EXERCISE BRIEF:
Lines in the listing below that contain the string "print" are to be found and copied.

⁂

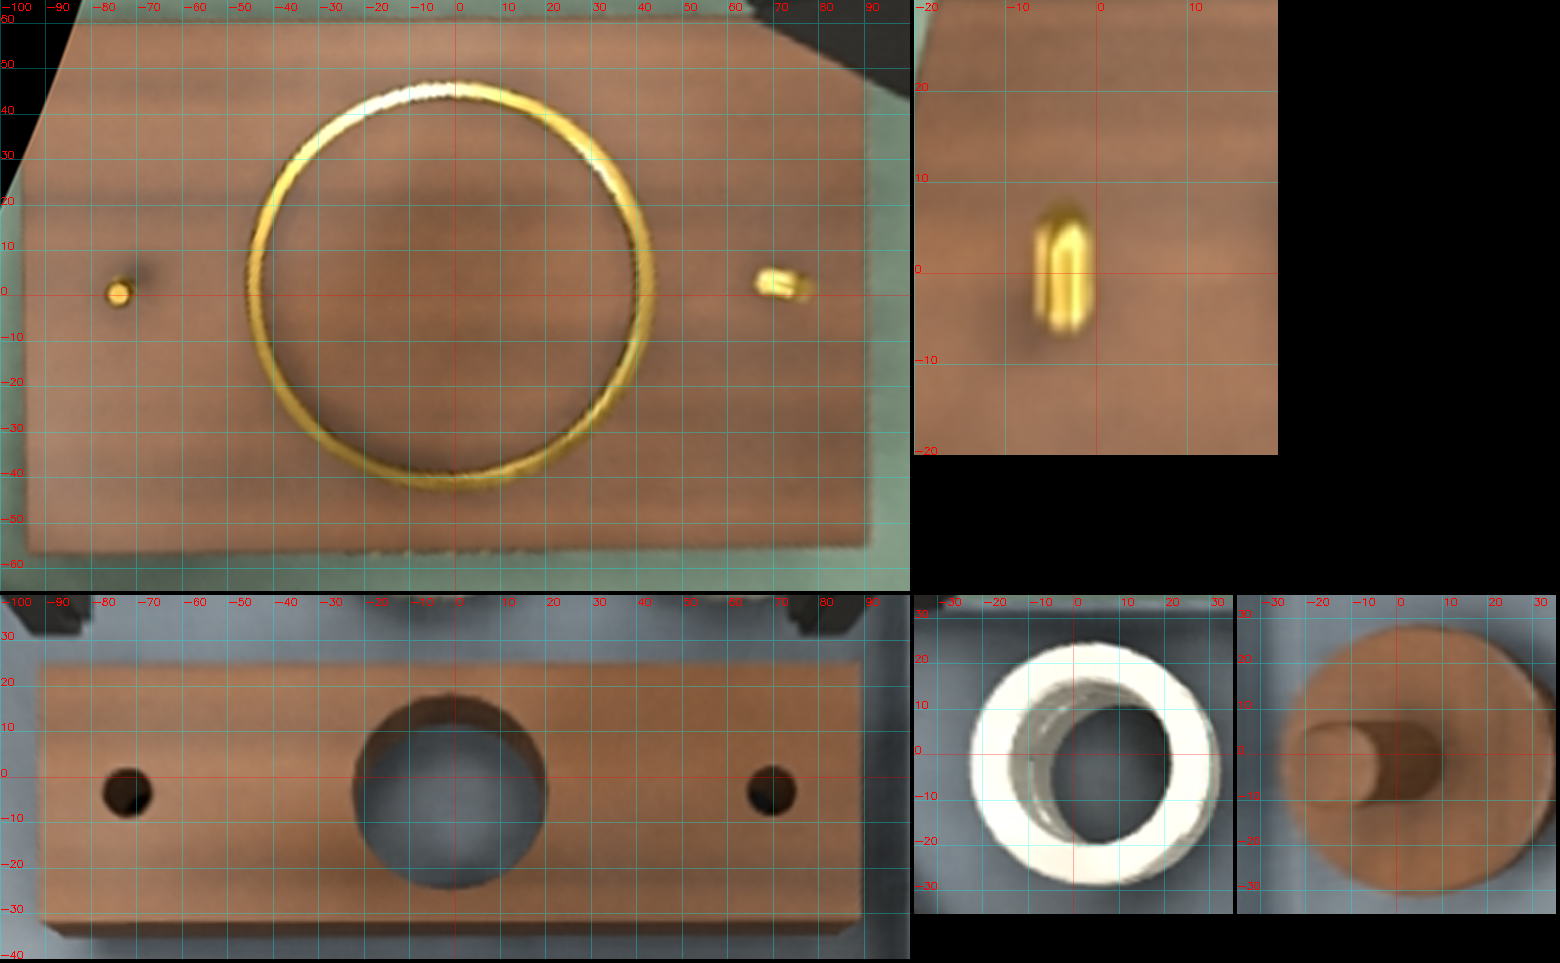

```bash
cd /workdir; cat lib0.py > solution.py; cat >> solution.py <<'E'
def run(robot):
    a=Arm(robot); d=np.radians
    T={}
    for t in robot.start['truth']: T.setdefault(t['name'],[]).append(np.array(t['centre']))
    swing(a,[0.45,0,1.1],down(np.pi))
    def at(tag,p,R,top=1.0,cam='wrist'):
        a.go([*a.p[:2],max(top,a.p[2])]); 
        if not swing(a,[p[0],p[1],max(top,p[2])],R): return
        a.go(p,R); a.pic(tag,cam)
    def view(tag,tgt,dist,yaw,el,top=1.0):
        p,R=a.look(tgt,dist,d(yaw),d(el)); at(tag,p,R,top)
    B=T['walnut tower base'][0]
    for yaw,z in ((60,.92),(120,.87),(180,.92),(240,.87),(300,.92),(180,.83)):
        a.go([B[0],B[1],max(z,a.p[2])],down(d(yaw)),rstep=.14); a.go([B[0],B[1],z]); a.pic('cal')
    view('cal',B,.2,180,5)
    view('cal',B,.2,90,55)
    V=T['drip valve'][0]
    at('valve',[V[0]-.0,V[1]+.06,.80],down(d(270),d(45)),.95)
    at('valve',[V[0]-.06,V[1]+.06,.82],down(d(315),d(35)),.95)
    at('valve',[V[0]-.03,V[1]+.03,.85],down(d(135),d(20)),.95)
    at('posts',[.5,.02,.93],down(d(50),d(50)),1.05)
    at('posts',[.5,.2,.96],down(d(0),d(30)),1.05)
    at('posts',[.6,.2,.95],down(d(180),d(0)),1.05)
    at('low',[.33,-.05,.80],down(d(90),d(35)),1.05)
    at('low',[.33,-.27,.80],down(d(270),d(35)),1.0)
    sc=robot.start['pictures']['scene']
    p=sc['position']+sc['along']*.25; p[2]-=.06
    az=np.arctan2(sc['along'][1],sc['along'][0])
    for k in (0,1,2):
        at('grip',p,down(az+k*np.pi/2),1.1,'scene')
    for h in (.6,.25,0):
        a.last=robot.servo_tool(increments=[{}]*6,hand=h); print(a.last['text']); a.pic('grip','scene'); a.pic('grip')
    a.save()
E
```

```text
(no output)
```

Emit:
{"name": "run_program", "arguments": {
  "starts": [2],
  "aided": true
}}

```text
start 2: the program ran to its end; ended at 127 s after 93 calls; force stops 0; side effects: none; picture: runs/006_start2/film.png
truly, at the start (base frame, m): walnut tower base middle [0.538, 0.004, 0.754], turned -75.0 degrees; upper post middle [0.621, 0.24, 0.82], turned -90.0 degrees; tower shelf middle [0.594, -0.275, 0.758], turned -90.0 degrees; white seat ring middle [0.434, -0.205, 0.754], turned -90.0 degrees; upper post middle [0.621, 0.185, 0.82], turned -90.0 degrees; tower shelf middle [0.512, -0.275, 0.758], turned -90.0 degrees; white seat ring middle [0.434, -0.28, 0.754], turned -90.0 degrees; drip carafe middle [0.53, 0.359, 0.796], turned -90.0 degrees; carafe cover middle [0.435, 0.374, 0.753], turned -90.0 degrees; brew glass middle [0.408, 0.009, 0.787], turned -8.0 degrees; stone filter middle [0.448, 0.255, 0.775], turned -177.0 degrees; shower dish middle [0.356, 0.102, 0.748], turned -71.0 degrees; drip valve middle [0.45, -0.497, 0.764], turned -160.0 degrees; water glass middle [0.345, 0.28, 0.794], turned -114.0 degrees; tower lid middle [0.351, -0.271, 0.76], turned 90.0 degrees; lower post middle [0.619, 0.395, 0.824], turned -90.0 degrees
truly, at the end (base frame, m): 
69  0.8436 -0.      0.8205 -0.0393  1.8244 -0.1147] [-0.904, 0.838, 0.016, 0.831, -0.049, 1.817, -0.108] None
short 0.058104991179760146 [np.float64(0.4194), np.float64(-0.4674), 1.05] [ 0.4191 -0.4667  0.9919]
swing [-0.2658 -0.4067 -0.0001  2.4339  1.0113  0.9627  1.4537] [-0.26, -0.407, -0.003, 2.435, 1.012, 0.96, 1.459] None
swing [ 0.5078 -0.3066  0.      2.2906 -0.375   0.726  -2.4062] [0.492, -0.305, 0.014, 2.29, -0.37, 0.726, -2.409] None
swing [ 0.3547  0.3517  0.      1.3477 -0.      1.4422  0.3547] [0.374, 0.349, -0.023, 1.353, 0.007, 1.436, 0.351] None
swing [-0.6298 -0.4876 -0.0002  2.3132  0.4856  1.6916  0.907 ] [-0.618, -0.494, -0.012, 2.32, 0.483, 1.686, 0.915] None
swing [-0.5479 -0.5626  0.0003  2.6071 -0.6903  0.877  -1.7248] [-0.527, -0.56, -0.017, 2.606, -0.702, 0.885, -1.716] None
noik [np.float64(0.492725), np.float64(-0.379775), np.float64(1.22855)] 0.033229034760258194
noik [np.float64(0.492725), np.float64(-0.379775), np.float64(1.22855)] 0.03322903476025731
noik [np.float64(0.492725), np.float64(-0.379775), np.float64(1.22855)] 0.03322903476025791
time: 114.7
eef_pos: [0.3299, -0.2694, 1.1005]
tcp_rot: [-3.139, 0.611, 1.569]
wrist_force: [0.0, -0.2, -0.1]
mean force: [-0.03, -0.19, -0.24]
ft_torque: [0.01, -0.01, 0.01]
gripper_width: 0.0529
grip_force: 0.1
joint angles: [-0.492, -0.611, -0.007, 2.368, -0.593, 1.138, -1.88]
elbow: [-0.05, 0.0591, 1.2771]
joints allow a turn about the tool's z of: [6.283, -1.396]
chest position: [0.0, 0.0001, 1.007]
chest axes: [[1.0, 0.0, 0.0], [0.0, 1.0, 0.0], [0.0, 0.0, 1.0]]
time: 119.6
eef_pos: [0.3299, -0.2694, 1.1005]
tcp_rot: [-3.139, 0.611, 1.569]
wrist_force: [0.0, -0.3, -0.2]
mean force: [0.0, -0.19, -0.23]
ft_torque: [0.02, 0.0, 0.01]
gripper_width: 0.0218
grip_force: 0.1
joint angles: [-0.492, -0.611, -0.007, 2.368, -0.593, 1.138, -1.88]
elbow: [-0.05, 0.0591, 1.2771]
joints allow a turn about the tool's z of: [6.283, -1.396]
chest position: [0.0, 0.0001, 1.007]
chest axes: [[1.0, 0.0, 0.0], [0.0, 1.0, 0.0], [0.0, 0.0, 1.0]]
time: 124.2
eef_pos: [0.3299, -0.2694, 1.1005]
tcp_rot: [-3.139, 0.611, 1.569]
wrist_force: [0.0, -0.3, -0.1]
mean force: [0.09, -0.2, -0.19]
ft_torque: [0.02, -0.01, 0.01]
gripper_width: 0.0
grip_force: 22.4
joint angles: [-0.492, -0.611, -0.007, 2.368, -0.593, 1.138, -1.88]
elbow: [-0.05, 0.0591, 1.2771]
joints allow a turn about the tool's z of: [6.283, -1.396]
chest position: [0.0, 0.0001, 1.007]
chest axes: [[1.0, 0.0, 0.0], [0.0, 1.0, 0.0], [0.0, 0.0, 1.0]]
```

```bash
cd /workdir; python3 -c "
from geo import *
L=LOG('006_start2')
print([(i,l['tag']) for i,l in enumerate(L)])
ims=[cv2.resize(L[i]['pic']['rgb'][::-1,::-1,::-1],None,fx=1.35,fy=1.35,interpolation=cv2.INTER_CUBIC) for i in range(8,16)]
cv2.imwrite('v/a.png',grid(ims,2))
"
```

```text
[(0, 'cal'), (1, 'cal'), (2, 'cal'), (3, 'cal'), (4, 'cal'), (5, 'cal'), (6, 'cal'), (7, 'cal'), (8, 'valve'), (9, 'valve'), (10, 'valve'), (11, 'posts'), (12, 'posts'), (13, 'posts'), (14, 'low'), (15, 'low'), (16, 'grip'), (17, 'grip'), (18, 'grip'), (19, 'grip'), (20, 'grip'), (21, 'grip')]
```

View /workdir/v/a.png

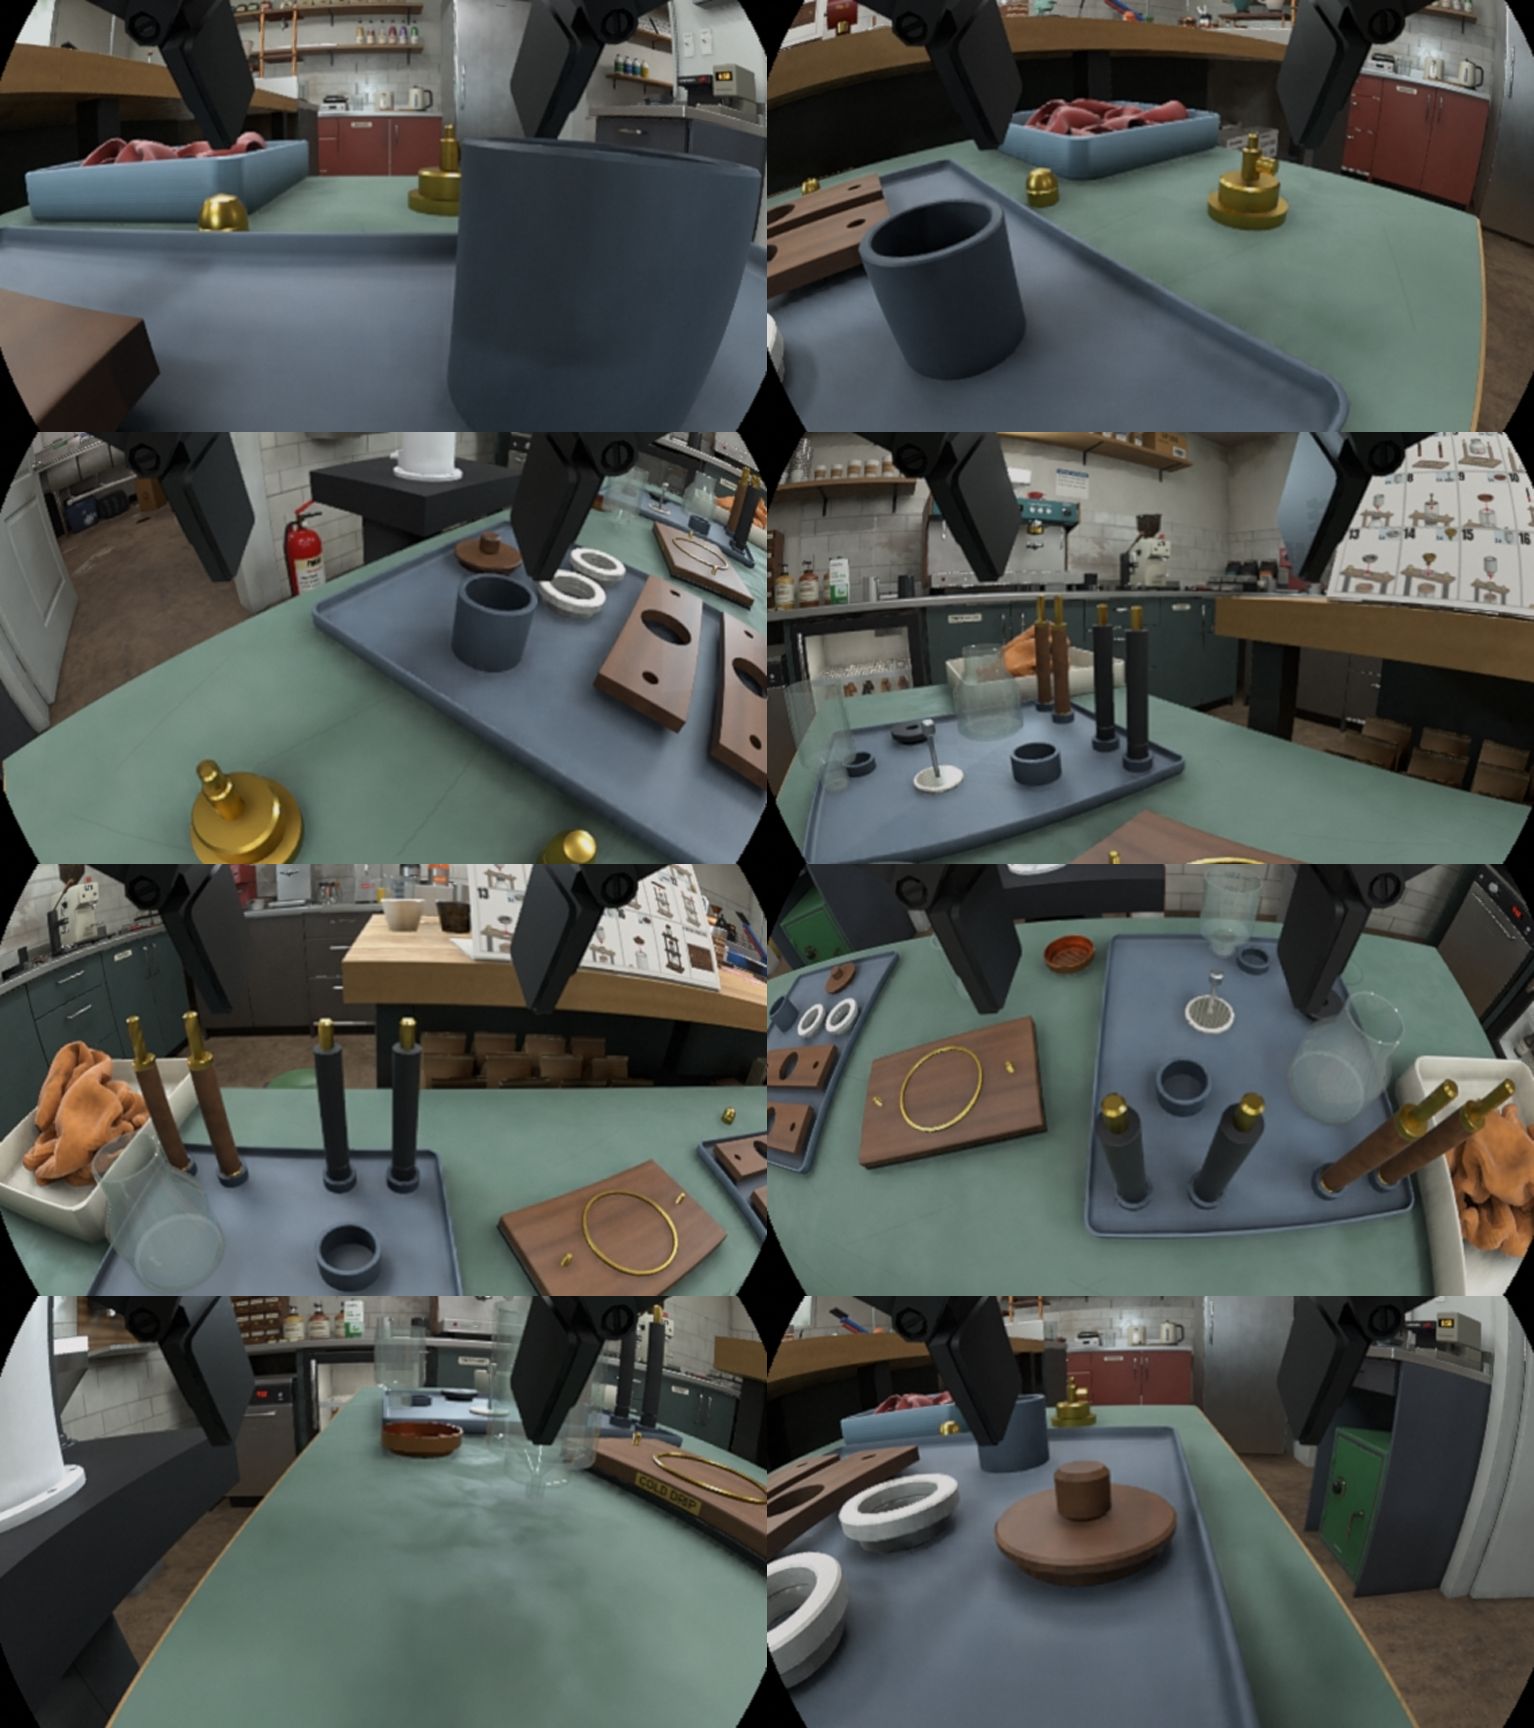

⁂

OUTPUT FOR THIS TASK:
        a.last=robot.servo_tool(increments=[{}]*6,hand=h); print(a.last['text']); a.pic('grip','scene'); a.pic('grip')
print([(i,l['tag']) for i,l in enumerate(L)])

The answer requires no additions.